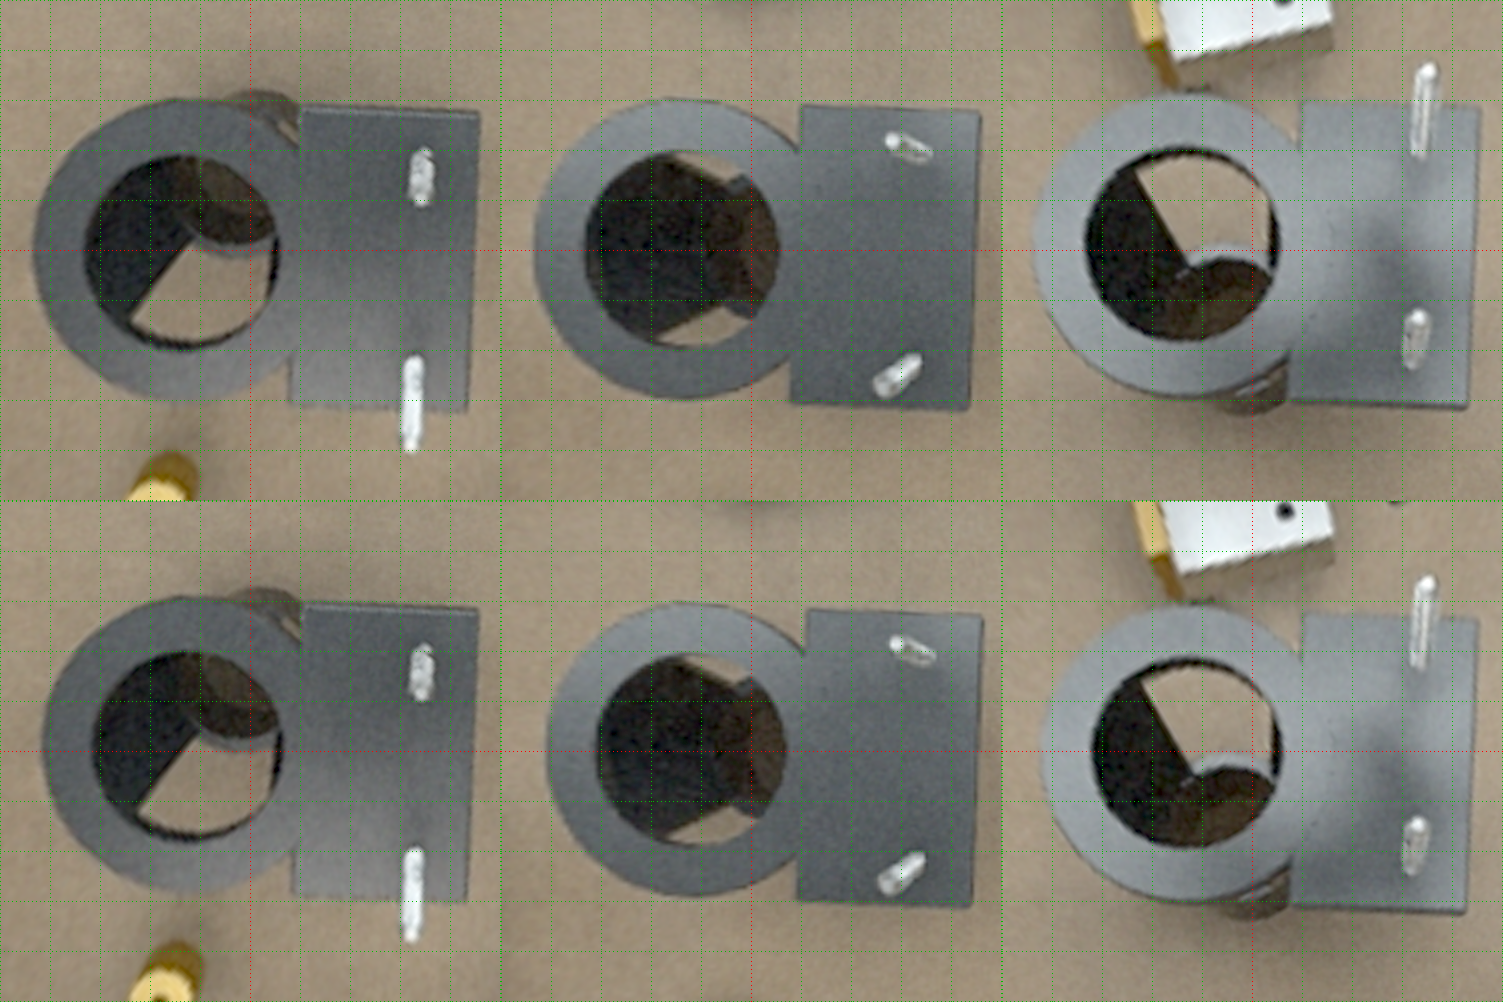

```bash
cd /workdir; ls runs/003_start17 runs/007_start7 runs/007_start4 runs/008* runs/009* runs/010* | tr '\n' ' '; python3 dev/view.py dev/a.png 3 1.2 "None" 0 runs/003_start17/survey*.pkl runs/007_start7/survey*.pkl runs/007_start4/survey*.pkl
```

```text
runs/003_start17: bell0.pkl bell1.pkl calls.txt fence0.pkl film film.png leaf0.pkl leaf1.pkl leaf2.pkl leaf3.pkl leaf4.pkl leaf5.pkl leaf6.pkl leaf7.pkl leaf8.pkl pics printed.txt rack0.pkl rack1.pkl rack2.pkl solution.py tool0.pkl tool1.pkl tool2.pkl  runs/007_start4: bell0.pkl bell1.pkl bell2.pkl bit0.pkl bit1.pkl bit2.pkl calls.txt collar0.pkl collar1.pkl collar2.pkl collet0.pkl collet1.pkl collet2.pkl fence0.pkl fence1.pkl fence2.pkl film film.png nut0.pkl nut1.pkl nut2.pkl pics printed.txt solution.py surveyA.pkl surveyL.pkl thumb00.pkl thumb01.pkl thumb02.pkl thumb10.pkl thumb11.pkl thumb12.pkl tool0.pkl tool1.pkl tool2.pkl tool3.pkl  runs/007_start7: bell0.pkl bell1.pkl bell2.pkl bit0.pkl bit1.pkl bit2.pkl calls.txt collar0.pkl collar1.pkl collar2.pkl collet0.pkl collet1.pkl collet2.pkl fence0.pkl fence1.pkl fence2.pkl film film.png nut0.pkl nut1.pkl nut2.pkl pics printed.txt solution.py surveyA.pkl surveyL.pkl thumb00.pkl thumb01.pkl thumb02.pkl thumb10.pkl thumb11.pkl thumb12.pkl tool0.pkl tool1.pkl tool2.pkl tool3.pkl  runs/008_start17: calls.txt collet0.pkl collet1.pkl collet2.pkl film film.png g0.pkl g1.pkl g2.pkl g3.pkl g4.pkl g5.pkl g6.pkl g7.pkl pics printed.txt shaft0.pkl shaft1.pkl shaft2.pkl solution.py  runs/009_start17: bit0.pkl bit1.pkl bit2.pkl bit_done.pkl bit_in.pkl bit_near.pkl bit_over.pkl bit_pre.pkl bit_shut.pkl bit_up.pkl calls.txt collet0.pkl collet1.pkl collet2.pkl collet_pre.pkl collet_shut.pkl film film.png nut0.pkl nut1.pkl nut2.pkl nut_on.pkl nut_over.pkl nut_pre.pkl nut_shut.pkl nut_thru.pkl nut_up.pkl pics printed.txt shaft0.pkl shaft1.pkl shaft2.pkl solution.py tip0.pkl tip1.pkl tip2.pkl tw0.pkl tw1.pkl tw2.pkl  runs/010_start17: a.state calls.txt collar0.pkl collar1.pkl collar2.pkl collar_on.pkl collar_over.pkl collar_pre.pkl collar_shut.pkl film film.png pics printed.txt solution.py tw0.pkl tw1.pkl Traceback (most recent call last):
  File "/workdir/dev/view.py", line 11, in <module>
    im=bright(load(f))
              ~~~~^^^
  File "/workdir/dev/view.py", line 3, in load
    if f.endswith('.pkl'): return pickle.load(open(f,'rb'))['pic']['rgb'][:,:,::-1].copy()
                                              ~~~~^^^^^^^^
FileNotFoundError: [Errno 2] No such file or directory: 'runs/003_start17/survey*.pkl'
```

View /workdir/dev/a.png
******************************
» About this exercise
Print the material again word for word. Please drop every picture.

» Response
```bash
cd /workdir; ls runs/003_start17 runs/007_start7 runs/007_start4 runs/008* runs/009* runs/010* | tr '\n' ' '; python3 dev/view.py dev/a.png 3 1.2 "None" 0 runs/003_start17/survey*.pkl runs/007_start7/survey*.pkl runs/007_start4/survey*.pkl
```

```text
runs/003_start17: bell0.pkl bell1.pkl calls.txt fence0.pkl film film.png leaf0.pkl leaf1.pkl leaf2.pkl leaf3.pkl leaf4.pkl leaf5.pkl leaf6.pkl leaf7.pkl leaf8.pkl pics printed.txt rack0.pkl rack1.pkl rack2.pkl solution.py tool0.pkl tool1.pkl tool2.pkl  runs/007_start4: bell0.pkl bell1.pkl bell2.pkl bit0.pkl bit1.pkl bit2.pkl calls.txt collar0.pkl collar1.pkl collar2.pkl collet0.pkl collet1.pkl collet2.pkl fence0.pkl fence1.pkl fence2.pkl film film.png nut0.pkl nut1.pkl nut2.pkl pics printed.txt solution.py surveyA.pkl surveyL.pkl thumb00.pkl thumb01.pkl thumb02.pkl thumb10.pkl thumb11.pkl thumb12.pkl tool0.pkl tool1.pkl tool2.pkl tool3.pkl  runs/007_start7: bell0.pkl bell1.pkl bell2.pkl bit0.pkl bit1.pkl bit2.pkl calls.txt collar0.pkl collar1.pkl collar2.pkl collet0.pkl collet1.pkl collet2.pkl fence0.pkl fence1.pkl fence2.pkl film film.png nut0.pkl nut1.pkl nut2.pkl pics printed.txt solution.py surveyA.pkl surveyL.pkl thumb00.pkl thumb01.pkl thumb02.pkl thumb10.pkl thumb11.pkl thumb12.pkl tool0.pkl tool1.pkl tool2.pkl tool3.pkl  runs/008_start17: calls.txt collet0.pkl collet1.pkl collet2.pkl film film.png g0.pkl g1.pkl g2.pkl g3.pkl g4.pkl g5.pkl g6.pkl g7.pkl pics printed.txt shaft0.pkl shaft1.pkl shaft2.pkl solution.py  runs/009_start17: bit0.pkl bit1.pkl bit2.pkl bit_done.pkl bit_in.pkl bit_near.pkl bit_over.pkl bit_pre.pkl bit_shut.pkl bit_up.pkl calls.txt collet0.pkl collet1.pkl collet2.pkl collet_pre.pkl collet_shut.pkl film film.png nut0.pkl nut1.pkl nut2.pkl nut_on.pkl nut_over.pkl nut_pre.pkl nut_shut.pkl nut_thru.pkl nut_up.pkl pics printed.txt shaft0.pkl shaft1.pkl shaft2.pkl solution.py tip0.pkl tip1.pkl tip2.pkl tw0.pkl tw1.pkl tw2.pkl  runs/010_start17: a.state calls.txt collar0.pkl collar1.pkl collar2.pkl collar_on.pkl collar_over.pkl collar_pre.pkl collar_shut.pkl film film.png pics printed.txt solution.py tw0.pkl tw1.pkl Traceback (most recent call last):
  File "/workdir/dev/view.py", line 11, in <module>
    im=bright(load(f))
              ~~~~^^^
  File "/workdir/dev/view.py", line 3, in load
    if f.endswith('.pkl'): return pickle.load(open(f,'rb'))['pic']['rgb'][:,:,::-1].copy()
                                              ~~~~^^^^^^^^
FileNotFoundError: [Errno 2] No such file or directory: 'runs/003_start17/survey*.pkl'
```

View /workdir/dev/a.png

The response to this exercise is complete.